Cinquante-sept nominations retirées. Cinquante-sept. Ce chiffre, froid et brutal, résonne comme un aveu d’échec dans les couloirs feutrés du Sénat américain. Depuis son retour triomphal à la Maison-Blanche en janvier 2025, Donald Trump a retiré près du double des nominations qu’il avait abandonnées durant la première année de son premier mandat. Un record absolu qui dépasse même celui de Joe Biden, pourtant déjà critiqué pour ses difficultés à faire confirmer ses candidats. Les données du Sénat ne mentent pas : vingt-deux retraits en 2017, vingt-neuf pour Biden en 2021, et maintenant ce chiffre vertigineux qui témoigne d’un dysfonctionnement profond au cœur même de l’appareil présidentiel. Mais derrière ces statistiques se cache une réalité bien plus troublante : un processus de vérification des candidats défaillant, des luttes intestines au sein de l’administration, et une résistance inattendue de sénateurs républicains qui osent enfin dire non à leur propre président. Ce n’est pas simplement une question de chiffres ou de procédures administratives. C’est le symptôme d’une machine politique grippée, où les ambitions personnelles, les calculs politiques et l’incompétence se mêlent dans un cocktail toxique qui menace la crédibilité même de l’exécutif américain.
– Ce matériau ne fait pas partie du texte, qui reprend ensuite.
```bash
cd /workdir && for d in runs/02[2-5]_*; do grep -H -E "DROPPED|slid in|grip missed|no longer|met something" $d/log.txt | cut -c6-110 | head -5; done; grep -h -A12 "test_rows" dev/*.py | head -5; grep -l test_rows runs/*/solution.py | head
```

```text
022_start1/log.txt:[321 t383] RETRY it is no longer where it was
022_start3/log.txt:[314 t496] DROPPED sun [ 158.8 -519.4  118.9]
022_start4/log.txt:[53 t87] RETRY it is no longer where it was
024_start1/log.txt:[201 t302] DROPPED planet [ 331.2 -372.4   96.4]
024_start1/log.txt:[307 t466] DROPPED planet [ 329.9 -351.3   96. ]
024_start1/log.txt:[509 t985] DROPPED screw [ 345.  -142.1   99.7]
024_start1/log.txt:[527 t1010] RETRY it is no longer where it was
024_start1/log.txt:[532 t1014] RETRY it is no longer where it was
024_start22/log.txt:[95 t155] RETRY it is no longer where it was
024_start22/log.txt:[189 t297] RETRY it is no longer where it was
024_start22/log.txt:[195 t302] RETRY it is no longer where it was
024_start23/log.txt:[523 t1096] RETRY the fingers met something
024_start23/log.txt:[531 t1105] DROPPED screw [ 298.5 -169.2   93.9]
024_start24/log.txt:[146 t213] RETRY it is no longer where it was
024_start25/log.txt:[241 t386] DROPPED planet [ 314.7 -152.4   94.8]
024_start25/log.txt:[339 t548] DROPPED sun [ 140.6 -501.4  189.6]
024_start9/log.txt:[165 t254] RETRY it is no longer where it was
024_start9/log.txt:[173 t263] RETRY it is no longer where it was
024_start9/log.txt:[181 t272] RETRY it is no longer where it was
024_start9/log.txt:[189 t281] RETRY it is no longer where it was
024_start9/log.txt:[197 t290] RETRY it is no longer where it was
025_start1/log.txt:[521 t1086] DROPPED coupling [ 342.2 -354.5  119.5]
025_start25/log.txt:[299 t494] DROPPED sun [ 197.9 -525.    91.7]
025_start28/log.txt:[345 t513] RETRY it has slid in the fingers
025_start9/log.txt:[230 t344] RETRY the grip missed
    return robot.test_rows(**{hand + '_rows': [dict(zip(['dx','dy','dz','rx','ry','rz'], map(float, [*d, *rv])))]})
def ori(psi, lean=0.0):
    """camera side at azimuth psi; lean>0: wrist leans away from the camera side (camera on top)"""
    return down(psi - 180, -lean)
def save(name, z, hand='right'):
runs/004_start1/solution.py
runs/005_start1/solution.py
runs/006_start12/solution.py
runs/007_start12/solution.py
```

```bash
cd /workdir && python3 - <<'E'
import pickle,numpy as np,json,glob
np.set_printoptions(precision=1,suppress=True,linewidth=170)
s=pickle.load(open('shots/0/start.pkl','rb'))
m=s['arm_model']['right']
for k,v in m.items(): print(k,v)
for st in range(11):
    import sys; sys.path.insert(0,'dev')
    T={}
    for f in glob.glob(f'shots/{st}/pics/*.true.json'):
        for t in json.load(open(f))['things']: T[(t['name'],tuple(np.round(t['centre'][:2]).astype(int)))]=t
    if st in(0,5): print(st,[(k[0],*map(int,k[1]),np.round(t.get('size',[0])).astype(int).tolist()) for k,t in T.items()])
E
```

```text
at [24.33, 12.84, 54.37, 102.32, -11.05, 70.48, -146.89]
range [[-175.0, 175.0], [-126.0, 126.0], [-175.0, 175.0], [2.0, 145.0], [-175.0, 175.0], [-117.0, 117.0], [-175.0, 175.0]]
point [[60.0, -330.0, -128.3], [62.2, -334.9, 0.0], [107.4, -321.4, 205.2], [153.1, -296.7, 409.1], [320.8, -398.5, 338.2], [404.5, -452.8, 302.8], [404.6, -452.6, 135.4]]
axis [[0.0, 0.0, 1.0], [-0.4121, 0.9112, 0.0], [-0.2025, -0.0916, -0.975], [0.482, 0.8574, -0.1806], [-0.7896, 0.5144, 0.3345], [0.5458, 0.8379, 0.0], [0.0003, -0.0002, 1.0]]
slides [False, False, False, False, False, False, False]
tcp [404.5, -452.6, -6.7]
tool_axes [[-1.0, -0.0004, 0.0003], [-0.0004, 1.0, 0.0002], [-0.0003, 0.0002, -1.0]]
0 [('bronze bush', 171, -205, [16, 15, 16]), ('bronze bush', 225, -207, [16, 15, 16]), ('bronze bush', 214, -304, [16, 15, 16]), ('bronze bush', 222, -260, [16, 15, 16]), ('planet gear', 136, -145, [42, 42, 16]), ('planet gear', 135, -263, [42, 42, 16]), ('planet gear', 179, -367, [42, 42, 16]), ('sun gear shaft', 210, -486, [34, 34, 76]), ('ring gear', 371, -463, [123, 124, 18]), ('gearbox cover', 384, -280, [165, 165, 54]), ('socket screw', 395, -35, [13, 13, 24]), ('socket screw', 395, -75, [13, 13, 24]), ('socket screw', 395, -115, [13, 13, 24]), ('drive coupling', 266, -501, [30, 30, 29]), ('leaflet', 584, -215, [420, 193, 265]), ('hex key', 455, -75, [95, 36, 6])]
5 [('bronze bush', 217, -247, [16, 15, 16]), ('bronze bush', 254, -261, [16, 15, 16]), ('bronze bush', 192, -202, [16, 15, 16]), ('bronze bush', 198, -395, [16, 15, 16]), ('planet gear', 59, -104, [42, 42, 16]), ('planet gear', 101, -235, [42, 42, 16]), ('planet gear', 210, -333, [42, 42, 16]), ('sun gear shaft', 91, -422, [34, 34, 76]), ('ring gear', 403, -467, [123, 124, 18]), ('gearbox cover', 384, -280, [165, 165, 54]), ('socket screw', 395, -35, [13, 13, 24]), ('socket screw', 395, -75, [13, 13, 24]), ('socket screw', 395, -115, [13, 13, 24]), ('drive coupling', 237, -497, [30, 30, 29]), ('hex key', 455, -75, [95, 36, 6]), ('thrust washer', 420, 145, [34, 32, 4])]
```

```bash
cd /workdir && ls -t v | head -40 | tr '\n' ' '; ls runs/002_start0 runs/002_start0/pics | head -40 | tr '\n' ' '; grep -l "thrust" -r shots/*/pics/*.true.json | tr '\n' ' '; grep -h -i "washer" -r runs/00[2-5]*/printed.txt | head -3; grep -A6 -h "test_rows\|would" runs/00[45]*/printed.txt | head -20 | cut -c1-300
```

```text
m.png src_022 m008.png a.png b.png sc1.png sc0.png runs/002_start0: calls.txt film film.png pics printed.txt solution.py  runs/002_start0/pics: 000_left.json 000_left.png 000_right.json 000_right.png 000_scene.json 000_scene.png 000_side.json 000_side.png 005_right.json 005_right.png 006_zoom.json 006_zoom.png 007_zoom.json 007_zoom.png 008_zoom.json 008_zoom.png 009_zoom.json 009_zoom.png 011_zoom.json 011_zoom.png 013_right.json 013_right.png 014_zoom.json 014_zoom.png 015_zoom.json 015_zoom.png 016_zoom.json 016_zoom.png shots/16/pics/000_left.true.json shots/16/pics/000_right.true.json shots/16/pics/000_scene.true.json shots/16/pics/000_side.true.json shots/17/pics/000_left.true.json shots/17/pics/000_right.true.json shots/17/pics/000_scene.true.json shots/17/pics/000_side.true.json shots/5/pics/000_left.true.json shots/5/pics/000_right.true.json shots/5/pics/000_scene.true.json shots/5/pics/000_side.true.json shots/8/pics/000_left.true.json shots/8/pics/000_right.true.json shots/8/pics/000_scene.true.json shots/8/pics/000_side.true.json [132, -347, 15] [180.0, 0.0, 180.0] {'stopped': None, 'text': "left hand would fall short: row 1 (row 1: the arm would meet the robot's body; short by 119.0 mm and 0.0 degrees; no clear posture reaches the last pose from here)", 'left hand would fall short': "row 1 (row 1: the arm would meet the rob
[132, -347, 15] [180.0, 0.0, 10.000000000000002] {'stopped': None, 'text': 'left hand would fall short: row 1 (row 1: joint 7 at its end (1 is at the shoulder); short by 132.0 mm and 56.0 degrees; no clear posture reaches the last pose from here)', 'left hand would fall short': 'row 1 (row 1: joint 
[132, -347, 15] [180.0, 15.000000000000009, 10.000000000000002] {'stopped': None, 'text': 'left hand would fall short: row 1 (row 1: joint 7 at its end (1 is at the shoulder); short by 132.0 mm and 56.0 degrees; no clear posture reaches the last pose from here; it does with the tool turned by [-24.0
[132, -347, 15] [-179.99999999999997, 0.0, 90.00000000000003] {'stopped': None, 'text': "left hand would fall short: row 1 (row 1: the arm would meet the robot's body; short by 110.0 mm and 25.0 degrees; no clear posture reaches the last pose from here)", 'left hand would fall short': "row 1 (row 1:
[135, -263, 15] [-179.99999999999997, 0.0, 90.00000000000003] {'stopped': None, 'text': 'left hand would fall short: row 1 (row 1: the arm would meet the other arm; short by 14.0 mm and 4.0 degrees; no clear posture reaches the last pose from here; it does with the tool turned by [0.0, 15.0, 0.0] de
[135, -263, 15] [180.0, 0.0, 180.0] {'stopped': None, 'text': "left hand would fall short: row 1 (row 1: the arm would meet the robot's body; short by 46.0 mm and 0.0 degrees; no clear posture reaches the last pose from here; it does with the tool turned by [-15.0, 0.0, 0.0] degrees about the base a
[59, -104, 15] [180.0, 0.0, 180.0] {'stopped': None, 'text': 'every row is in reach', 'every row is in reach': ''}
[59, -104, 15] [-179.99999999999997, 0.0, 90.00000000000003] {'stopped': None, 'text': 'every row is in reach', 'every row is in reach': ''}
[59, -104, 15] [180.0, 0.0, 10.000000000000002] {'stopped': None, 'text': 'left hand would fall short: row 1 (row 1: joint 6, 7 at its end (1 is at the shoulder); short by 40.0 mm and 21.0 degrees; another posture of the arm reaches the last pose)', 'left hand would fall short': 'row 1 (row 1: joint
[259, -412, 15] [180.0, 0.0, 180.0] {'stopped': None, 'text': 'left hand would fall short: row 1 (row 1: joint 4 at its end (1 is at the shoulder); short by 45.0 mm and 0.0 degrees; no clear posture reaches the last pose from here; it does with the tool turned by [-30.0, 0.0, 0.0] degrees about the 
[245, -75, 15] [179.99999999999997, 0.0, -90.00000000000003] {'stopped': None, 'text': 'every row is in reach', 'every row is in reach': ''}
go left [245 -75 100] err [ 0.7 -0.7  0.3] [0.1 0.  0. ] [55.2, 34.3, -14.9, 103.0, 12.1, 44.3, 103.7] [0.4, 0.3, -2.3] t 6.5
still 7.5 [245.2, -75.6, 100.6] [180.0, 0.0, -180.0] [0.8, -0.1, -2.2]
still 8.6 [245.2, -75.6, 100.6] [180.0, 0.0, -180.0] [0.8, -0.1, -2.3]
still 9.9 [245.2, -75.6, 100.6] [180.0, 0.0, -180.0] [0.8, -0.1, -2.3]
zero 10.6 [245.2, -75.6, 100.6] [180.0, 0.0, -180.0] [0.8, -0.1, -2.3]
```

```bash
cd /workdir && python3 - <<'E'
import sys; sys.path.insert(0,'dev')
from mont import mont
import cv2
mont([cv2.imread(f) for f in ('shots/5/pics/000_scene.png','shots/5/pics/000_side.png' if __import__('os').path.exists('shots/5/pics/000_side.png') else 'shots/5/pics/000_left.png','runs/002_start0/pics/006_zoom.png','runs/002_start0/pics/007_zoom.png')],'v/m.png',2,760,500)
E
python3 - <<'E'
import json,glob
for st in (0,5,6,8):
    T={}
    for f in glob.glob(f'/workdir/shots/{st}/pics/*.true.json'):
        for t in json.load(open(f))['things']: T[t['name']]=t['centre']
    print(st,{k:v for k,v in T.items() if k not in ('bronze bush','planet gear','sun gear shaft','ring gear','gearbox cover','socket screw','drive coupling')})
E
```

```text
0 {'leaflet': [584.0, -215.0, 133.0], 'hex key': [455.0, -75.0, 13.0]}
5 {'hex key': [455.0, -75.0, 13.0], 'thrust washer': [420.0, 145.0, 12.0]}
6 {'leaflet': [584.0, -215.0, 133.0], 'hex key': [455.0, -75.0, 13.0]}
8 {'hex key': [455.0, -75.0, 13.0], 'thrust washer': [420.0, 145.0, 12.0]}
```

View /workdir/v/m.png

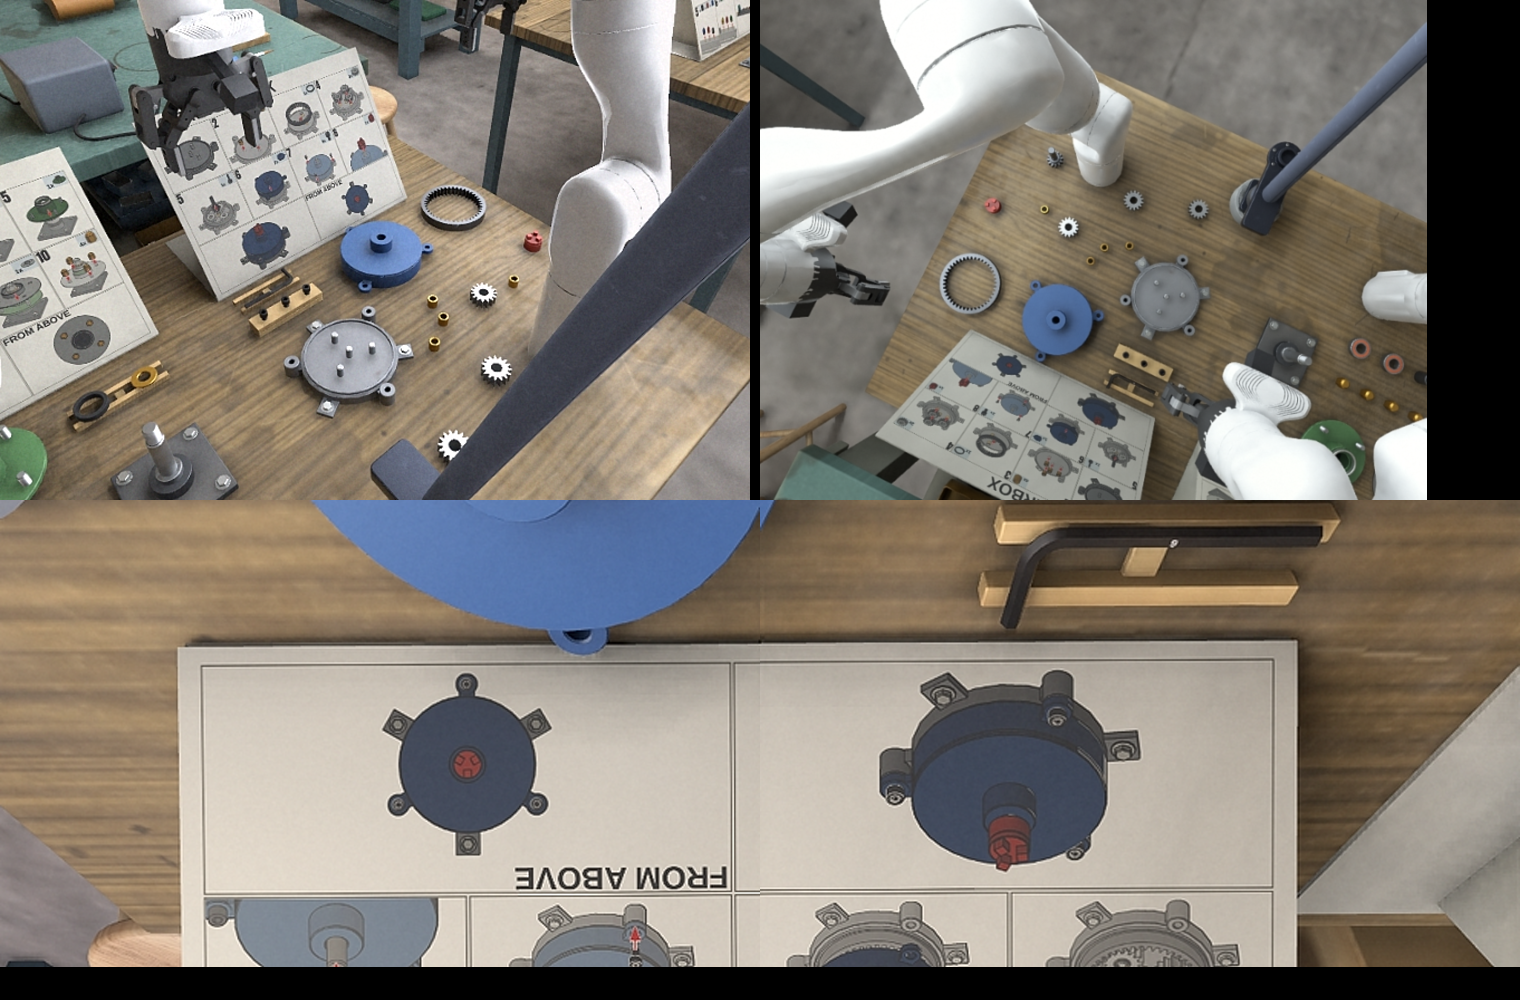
L’ampleur du phénomène dépasse tout ce que Washington a connu depuis des décennies. Les analystes politiques fouillent les archives, remontent jusqu’à l’ère Reagan, et ne trouvent aucun précédent comparable. Chaque semaine apporte son lot de nouvelles défections, de nominations abandonnées dans l’urgence, de candidats qui disparaissent aussi vite qu’ils sont apparus. Le Sénat, pourtant contrôlé par les républicains avec une majorité confortable, est devenu le théâtre d’une rébellion feutrée mais déterminée. Des sénateurs comme John Kennedy de Louisiane ou Thom Tillis de Caroline du Nord n’hésitent plus à exprimer publiquement leurs doutes sur la qualité du travail effectué par l’équipe présidentielle. Kennedy, avec sa franchise brutale, résume la situation en quelques mots cinglants : certains candidats n’ont manifestement pas été vérifiés correctement, et quelqu’un a décidé de les proposer quand même. Cette admission, venant d’un allié du président, en dit long sur l’état de délabrement du processus de sélection. Les républicains, traditionnellement disciplinés et loyaux envers leur chef, commencent à comprendre qu’avaliser n’importe quelle nomination pourrait créer un précédent dangereux pour les futures administrations démocrates.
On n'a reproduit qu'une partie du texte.